As Myrtle’s eyes opened wide Sue’s began to narrow. “But you said the Randers don’t eat like this.”

“Not exactly, they eat normal food, I mean they’ve assimilated our style of cooking and so on,”

“Perhaps because their grandparents were born three streets away.”

...

“Is it just this lot,” said Sue, having not succumbed to instant liver failure, “or are you interested in everyone whose not like us? ‘Cos there’s this thing my father does on Thursday nights that no one’s supposed to know about. Very popular with all sorts, as far as I can tell. There’s this couple he often sees, pretends he knows them from somewhere else, but who’s he kidding? Where else would he meet Ta-taists socially? Anyway, they’re nearer our age than his, and they don’t mind talking about anything. Except Thursday nights, of course.”

“Ta-taists! I mean, Dramatoglossans, well, I mean of course, why shouldn’t they believe what they want, but it’s a bit farfetched, isn’t it, I mean, Ergoglossianism makes sense, I don’t think I’m the only one who’s right but it’s got to make sense, hasn’t” “And doesn’t it? Why should vocal speech be superior to gesture?” “I’m not saying it is.” Myrtle’s hands began to wave about. “I just think it doesn’t make a lot of sense to bring them both into your Glossogony. It begs the question. After all, gesture is language, isn’t it. That’s my point.” She brought her hands together on the table again. “So you don’t have anything against Ta-taists, then, ‘cos I’d like you to meet them. They’re fun.”

Myrtle felt a terrible jealousy, not to mention a sense of monstrous injustice, that she was taking all this trouble to understand people, and Sue could speak casually of Dramatoglossans as ‘fun’.

...


She had the inspiration of talking to the Catholic priest who wandered about the town handing out leaflets. An obscure sect, about whom nobody seemed to know much, beyond the fact that there contempt for Glossogony put them outside society.
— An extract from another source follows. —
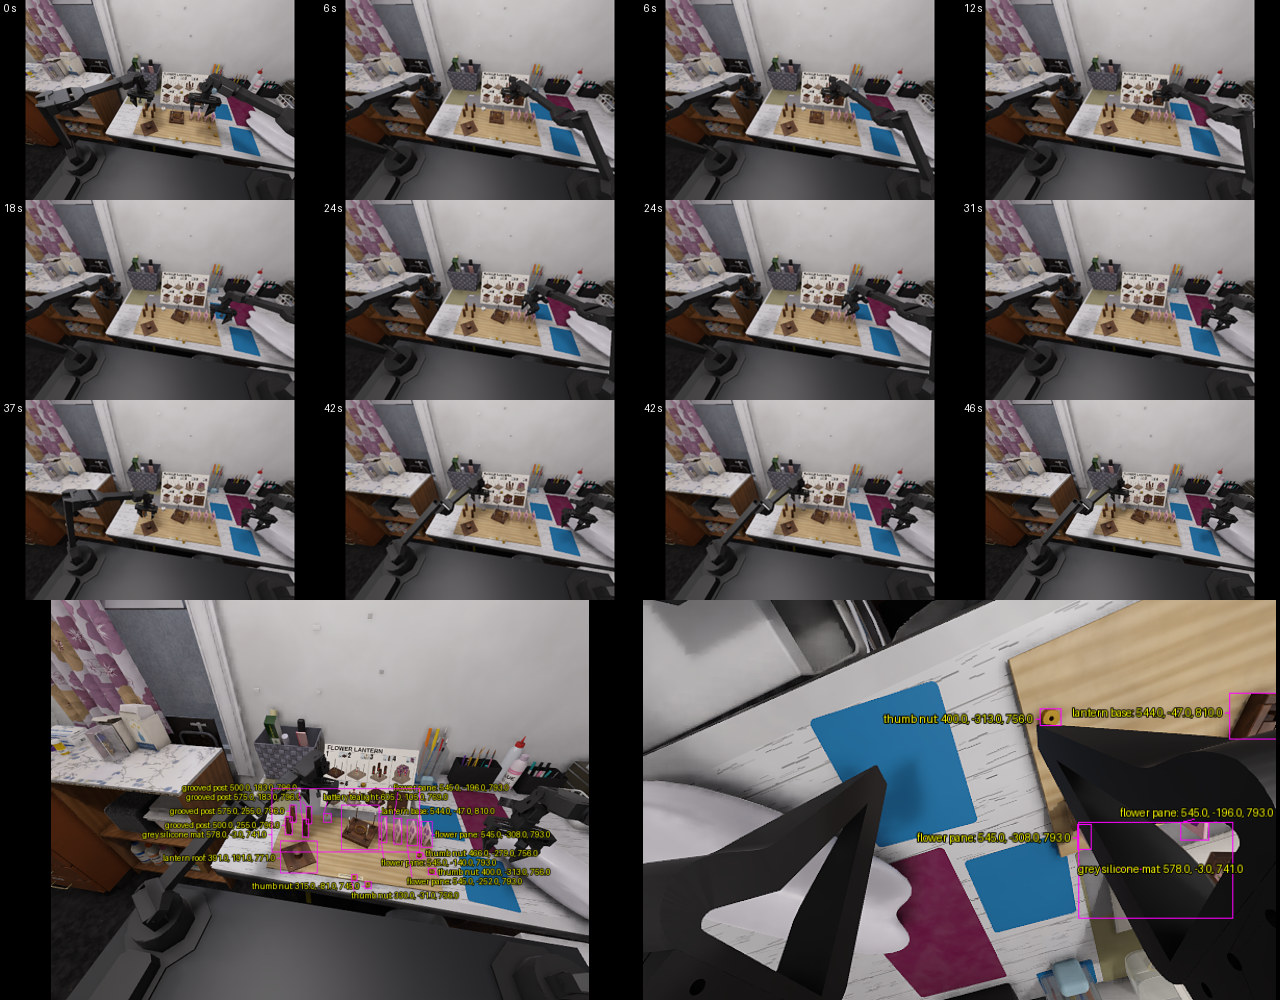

What they actually believed in nobody cared to know, but it was reputed that they thought acts, rather than speech, were the key to righteousness, and that what mattered was to believe in the origin of the division of acts into good and bad. Even this was more than Myrtle knew about them before looking at a reference in an encyclopaedia, but it also said they were usually harmless and their priests tended to erudition. She thought this might give her a different perspective on the matter, perturbed as she was to discover the effort it took her to stop thinking the way she wanted other people to stop thinking.

...


How did you talk to someone who didn’t just have different glossogonic beliefs, but actually despised speech and considered it the tool of animals, to be used if necessary, but of no moral value? And the pleasantness of his manner was belied by the shocking symbolism of his robes, for they were black, the colour of silence.

...


"And why do you wear black.”

“It’s just a habit, you know.” His eyes sparkled, but Myrtle missed the point entirely. He went on. “A tradition, I mean. Black is just a colour. It means what you think it means. To us these robes mean I don’t look like anything but what I am. If I wore normal clothes, now, you might be thinking I was a film star.” This time Myrtle got it, and smiled.